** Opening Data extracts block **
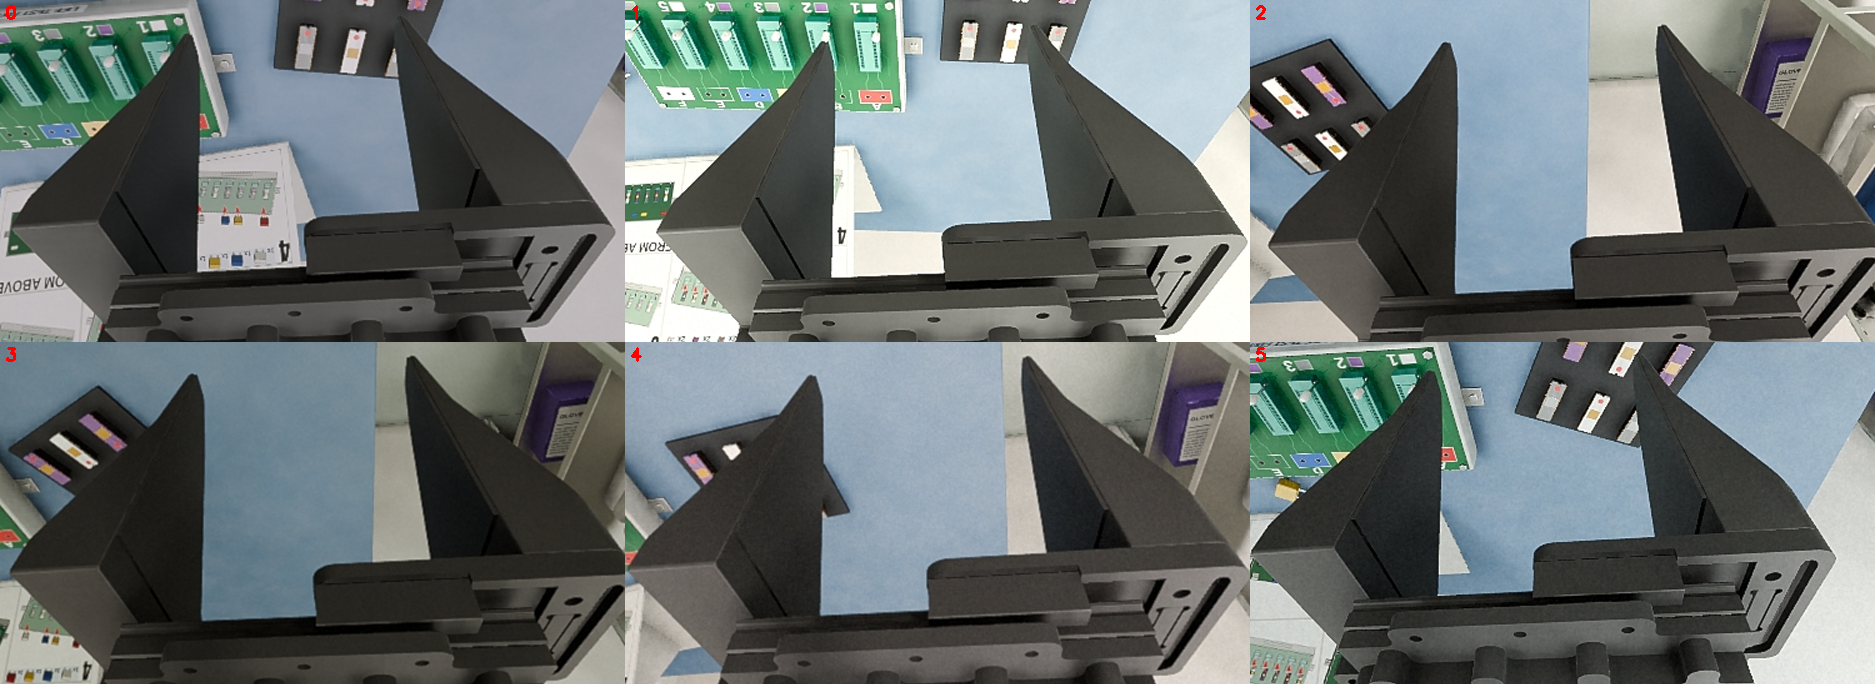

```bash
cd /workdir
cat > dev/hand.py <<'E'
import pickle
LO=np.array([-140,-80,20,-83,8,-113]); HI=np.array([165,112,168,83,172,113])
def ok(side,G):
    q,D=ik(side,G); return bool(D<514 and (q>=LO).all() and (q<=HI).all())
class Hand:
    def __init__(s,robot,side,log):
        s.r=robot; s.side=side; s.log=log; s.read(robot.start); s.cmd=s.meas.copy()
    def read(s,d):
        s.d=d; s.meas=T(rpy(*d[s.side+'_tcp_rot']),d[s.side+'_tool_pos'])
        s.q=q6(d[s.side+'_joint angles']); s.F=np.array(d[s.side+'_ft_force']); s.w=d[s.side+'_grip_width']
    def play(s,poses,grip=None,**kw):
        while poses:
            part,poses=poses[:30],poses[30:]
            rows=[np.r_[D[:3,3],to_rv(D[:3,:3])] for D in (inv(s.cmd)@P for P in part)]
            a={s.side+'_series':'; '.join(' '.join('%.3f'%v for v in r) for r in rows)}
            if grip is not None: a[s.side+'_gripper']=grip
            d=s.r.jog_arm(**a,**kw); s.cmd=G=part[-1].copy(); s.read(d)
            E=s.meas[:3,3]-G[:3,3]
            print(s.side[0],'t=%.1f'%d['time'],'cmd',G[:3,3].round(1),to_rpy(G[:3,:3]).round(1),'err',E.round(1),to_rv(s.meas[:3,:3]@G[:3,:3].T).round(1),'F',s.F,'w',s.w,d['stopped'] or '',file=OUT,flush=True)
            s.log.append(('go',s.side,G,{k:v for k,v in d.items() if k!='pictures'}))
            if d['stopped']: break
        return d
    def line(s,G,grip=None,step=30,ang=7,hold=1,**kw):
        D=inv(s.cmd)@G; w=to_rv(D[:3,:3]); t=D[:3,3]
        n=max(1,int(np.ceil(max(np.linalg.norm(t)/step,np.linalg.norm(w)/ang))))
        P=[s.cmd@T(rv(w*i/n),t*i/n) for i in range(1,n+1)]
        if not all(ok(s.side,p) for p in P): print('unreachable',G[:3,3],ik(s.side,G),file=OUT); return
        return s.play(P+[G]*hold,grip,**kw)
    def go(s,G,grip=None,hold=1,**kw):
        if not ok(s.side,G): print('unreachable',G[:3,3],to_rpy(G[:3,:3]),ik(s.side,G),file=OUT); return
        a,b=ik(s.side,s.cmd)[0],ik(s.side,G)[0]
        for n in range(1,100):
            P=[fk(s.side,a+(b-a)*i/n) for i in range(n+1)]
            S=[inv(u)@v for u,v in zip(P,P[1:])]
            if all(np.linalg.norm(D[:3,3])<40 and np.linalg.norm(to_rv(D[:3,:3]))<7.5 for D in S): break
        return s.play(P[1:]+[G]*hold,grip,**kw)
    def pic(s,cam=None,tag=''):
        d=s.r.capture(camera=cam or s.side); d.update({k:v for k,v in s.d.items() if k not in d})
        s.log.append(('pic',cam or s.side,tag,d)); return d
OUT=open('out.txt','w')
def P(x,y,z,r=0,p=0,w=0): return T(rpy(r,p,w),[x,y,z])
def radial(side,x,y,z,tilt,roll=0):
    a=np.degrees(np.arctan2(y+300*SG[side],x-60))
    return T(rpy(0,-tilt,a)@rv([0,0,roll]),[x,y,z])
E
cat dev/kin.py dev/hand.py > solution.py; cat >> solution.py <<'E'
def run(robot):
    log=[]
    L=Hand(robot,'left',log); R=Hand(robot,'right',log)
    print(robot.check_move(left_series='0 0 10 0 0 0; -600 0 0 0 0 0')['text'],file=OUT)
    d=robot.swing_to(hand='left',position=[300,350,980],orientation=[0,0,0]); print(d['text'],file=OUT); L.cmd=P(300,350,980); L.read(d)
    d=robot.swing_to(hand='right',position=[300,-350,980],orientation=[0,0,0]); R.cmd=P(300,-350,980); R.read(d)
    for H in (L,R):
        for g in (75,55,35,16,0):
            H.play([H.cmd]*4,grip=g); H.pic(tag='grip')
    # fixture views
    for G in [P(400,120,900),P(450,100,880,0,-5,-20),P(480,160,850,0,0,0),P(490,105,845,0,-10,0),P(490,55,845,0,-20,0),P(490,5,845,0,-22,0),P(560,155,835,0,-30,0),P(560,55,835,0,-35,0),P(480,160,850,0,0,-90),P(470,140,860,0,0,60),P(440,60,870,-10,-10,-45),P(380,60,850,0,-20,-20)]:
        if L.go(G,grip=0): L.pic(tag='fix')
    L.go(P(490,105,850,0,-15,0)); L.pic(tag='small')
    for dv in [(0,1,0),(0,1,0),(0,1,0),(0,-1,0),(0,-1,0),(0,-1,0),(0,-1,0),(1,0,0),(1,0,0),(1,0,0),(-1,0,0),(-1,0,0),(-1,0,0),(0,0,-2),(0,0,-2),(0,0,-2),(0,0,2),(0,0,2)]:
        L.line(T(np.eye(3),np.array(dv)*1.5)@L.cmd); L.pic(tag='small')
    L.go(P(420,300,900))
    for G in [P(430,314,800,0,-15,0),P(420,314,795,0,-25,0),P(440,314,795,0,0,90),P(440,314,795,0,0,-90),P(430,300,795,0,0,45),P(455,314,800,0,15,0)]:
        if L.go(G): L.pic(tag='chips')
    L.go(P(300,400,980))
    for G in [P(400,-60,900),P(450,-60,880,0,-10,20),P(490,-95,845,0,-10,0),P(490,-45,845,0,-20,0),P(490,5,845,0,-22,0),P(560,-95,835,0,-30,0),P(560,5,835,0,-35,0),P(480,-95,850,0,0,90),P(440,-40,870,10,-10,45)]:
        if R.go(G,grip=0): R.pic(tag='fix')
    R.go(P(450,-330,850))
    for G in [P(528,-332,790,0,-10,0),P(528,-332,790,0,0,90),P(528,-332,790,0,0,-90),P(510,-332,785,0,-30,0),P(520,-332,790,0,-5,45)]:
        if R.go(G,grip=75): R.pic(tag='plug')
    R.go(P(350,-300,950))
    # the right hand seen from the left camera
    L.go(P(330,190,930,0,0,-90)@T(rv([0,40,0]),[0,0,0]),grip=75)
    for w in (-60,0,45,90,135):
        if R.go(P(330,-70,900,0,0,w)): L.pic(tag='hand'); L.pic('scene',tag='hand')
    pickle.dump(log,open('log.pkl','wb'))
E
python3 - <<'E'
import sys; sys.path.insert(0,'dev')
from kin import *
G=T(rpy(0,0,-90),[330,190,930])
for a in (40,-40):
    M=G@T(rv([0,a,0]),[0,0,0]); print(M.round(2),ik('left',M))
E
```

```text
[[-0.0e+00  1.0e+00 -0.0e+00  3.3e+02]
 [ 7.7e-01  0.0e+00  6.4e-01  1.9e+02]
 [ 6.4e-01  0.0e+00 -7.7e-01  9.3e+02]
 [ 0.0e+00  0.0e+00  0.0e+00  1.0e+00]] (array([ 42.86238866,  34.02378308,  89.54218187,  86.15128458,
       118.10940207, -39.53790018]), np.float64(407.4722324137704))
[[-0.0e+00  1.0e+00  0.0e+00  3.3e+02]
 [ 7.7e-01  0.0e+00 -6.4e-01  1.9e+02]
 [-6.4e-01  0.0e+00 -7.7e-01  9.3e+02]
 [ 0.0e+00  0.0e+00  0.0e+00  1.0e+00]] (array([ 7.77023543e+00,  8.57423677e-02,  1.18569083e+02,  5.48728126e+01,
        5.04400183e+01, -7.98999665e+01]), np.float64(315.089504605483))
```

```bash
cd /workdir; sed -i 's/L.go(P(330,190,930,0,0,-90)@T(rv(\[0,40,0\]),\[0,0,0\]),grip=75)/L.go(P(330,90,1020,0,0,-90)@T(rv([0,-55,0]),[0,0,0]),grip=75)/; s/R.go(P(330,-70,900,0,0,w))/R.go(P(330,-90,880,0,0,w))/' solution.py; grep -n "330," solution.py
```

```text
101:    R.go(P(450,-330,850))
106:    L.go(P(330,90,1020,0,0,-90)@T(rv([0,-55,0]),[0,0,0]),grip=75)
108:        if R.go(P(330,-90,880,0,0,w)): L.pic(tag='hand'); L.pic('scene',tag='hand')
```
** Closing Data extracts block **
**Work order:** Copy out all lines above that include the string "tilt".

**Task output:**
def radial(side,x,y,z,tilt,roll=0):
    return T(rpy(0,-tilt,a)@rv([0,0,roll]),[x,y,z])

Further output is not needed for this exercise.